To take on the responsibility of discipleship is to take on one another’s burden. To bear the yoke of Christ is to give ourselves to His work of healing and reconciliation.
Let us in this Advent recommit ourselves to embracing an attitude of compassion and empathy, as we struggle through these difficult days.
Finally let us remember, as we hear the metaphor of taking up the yoke of Jesus, that a yoke binds two individuals together. It is a reminder that we are not alone in these challenging moments. Jesus is with us, willing to help us carry the burden. Let us be open to His invitation.
In a remarkable essay in The New York Times the day before Thanksgiving, Meghan Markel, the Duchess of Sussex, tells the story of her miscarriage. As she lay in a hospital bed, she recalled a moment when she and her husband, Prince Harry, were finishing a long exhausting tour of South Africa. Meghan was breastfeeding her infant son and ‘trying to keep a brave face in the very public eye.”
“Are you OK?” a journalist asked. She answered him honestly, Meghan writes, “not knowing that what I said would resonate with so many – new moms and older ones, and anyone, who had, in their own way, been silently suffering. My off-the-cuff reply seemed to give permission to speak the truth. But it wasn’t responding honestly that helped me most, it was the question itself.
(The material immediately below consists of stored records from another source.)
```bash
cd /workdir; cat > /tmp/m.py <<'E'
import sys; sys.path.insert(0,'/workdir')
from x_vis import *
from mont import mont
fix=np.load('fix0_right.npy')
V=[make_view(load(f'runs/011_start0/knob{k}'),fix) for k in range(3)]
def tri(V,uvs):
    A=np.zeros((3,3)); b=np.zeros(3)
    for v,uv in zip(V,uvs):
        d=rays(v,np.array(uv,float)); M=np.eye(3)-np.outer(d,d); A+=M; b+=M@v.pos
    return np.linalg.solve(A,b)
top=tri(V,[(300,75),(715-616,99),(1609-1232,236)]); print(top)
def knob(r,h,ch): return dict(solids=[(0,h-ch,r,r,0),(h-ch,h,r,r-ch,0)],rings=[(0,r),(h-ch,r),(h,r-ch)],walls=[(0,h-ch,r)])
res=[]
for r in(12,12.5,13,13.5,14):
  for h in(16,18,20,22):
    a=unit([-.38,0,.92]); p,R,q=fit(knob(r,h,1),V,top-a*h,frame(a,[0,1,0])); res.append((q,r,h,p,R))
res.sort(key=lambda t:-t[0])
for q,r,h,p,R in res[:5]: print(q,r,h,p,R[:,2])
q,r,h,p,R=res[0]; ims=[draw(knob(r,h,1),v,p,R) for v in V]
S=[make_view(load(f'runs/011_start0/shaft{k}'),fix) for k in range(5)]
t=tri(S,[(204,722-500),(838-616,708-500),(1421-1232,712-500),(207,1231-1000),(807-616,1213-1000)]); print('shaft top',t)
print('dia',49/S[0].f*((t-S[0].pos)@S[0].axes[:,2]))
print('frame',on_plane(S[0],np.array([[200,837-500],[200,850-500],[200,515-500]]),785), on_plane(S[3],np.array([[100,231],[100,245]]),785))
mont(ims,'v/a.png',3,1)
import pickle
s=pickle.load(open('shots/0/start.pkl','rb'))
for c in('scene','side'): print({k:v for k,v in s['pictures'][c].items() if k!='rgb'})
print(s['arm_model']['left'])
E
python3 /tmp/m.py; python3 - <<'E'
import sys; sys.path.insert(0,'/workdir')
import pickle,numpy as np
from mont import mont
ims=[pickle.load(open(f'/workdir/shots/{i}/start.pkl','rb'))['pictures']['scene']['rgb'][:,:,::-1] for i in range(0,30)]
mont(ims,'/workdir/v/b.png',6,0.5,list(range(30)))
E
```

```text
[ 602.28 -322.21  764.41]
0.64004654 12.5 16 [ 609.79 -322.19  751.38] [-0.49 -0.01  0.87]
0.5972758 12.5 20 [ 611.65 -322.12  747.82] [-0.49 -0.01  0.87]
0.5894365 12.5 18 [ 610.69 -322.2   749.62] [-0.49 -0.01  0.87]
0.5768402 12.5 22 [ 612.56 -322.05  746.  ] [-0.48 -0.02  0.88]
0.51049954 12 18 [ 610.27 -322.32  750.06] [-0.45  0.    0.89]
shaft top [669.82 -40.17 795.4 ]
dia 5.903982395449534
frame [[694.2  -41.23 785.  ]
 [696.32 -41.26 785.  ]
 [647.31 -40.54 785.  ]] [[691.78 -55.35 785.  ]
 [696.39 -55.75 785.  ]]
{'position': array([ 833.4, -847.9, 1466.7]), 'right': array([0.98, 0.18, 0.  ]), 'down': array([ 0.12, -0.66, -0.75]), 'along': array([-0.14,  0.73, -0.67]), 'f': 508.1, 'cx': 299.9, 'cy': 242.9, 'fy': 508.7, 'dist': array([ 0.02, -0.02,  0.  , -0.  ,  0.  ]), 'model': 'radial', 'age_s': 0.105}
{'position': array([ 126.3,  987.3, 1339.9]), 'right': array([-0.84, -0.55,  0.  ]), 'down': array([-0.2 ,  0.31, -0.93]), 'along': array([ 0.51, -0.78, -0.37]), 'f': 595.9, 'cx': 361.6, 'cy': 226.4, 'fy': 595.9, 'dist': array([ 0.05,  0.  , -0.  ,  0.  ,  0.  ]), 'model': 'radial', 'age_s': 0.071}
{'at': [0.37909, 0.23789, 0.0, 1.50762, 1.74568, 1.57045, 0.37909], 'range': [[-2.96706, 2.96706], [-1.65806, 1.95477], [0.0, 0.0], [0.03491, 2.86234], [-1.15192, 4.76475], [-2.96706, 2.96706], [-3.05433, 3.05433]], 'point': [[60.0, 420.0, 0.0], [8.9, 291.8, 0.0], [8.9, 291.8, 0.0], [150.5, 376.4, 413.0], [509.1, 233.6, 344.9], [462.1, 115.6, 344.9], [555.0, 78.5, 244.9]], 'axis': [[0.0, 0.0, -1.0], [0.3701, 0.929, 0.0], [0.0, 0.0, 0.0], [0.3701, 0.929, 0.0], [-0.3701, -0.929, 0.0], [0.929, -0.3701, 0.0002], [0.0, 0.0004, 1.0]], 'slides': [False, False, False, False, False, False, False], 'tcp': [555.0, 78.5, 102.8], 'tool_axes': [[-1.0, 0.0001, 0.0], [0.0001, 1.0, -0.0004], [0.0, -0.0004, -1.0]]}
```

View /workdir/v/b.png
“‘Thank you for asking,’ ‘I said. ‘Not many people have asked if I’m OK.’”
So, in this difficult Advent of illness and fear and isolation from loved ones, the Duchess of Sussex writes, “let us commit to asking others Are you OK? As much as we may disagree, as physically distanced as we may be, the truth is we are more connected than ever because of all we have individually and collectively endured this year.
“We are adjusting to a new normal where faces are concealed by masks, but it’s forcing us to look into one another’s eyes – sometimes filled with warmth other times with tears. For the first time, in a long time, as human beings, we are really seeing one another.”